Trovare all’ECG segni di infarto suggerisce la presenza di aterosclerosi coronaria e di fattori che la favoriscono (ipertensione, obesità, ipercolestrerolemia, fumo, diabete mellito,…). Nei soggetti esenti da fattori di rischio e di età inferiore a 40 anni bisogna sospettare la presenza di una miocardiopatia ipertrofica o di altra natura.
REGISTRAZIONE: si fa stendere il paziente supino sul letto a torace nudo e si applicano gli elettrodi ai polsi e alle caviglie per le derivazioni periferiche ( rosso per il polso dx, giallo per il polso sn, nero per la caviglia dx e verde per la caviglia sn) e nell’area precordiale per le derivazioni omonime:
- V1 quarto spazio intercostale sulla marginosternale dx
- V2 quarto spazio intercostale sulla marginosternale sn
- V3 quinto spazio intercostale sulla parasternale sn
- V4 tra V3 e V5
- V5 quinto spazio intercostale sull’emiclaveare sn
- V6 quinto spazio intercostale sull’ascellare anteriore sn.

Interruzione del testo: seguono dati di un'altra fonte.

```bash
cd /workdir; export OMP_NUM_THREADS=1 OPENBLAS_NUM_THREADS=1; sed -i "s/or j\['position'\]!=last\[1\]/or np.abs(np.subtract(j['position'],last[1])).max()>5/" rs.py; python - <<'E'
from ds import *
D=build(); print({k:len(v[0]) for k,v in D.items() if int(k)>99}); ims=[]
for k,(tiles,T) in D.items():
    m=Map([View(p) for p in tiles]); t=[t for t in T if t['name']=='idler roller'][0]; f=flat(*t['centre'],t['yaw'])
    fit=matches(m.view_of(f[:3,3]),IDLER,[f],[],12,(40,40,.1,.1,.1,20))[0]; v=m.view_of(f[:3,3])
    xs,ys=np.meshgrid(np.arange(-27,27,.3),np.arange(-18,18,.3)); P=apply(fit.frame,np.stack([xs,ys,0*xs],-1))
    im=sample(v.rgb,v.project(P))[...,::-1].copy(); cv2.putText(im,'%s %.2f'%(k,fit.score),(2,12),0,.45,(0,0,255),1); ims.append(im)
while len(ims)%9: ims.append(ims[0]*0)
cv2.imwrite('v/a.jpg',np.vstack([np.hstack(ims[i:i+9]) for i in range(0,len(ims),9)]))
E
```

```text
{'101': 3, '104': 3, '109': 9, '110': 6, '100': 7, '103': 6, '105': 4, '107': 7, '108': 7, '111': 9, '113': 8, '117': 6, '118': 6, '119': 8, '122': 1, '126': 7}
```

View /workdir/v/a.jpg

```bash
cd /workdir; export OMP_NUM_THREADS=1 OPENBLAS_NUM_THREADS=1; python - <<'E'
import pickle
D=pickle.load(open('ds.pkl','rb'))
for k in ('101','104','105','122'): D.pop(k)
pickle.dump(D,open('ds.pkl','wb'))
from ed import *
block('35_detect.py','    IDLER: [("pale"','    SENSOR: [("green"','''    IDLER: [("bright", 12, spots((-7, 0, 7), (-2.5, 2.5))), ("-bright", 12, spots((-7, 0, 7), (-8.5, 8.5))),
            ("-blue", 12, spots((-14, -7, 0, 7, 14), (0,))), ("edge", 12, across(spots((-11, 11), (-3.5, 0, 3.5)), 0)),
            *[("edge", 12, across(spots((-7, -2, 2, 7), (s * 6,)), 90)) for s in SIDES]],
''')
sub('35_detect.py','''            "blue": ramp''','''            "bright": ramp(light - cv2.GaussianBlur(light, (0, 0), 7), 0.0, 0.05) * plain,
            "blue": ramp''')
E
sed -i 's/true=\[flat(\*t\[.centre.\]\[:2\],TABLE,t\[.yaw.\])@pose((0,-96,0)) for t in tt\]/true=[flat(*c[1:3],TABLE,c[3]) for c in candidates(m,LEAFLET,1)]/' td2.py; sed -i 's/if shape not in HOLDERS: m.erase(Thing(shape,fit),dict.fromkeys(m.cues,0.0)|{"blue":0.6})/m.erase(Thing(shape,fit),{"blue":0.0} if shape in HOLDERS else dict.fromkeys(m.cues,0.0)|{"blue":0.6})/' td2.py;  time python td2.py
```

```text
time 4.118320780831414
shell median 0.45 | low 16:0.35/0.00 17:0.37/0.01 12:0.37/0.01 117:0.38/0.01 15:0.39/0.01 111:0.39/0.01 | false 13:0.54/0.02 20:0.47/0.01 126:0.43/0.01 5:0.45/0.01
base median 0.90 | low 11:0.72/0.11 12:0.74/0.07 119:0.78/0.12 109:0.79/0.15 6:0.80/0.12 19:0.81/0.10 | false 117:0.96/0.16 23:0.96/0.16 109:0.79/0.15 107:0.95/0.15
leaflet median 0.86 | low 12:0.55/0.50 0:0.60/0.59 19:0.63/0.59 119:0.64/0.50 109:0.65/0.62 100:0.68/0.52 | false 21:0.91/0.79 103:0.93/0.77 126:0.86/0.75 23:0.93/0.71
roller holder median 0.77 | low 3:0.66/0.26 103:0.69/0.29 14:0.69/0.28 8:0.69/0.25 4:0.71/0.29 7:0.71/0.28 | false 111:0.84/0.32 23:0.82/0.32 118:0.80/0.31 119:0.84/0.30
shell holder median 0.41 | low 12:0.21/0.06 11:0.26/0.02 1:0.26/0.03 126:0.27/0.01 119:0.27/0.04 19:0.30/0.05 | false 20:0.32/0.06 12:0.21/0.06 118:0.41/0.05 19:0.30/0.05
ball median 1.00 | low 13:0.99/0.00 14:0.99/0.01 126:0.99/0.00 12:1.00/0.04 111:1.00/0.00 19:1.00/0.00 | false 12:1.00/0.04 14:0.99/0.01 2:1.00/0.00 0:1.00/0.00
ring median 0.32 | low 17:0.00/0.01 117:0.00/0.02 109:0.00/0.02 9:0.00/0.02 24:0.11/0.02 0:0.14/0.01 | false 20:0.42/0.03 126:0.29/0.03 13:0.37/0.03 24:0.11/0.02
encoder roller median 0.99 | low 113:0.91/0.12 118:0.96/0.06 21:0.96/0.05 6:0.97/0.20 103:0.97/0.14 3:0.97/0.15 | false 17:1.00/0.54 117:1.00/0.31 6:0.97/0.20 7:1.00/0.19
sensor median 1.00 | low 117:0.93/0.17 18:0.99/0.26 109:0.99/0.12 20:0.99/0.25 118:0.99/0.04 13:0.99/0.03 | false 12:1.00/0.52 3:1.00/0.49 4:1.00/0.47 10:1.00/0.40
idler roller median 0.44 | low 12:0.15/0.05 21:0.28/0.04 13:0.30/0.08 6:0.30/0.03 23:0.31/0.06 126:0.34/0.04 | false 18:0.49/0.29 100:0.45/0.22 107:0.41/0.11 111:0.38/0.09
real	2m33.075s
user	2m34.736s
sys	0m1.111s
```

L’ECG, come già detto, registra l’attività elettrica del cuore. La depolarizzazione ha origine nel nodo seno-atriale situato nell’atrio destro e dotato di una sua automaticità. Da qui la corrente elettrica si dirige verso sinistra e in basso andando a depolarizzare entrambi gli atri (tramite il fascio di Bachmann) e quindi, dopo aver raggiunto il nodo atrio-ventricolare, si porta a depolarizzare i ventricoli. La depolarizzazione atriale e ventricolare causano rispettivamente l’onda P e il complesso QRS tipici dell’ECG normale. L’ondata di ripolarizzazione, sul tracciato, non è evidente per quel che riguarda gli atri ma è visualizzabile come onda T per quel che riguarda i ventricoli. Ogni tracciato è quindi costituito da una tripletta di onde P, QRS, T che si ripete ritmicamente ad una frequenza di 70 battiti al minuto.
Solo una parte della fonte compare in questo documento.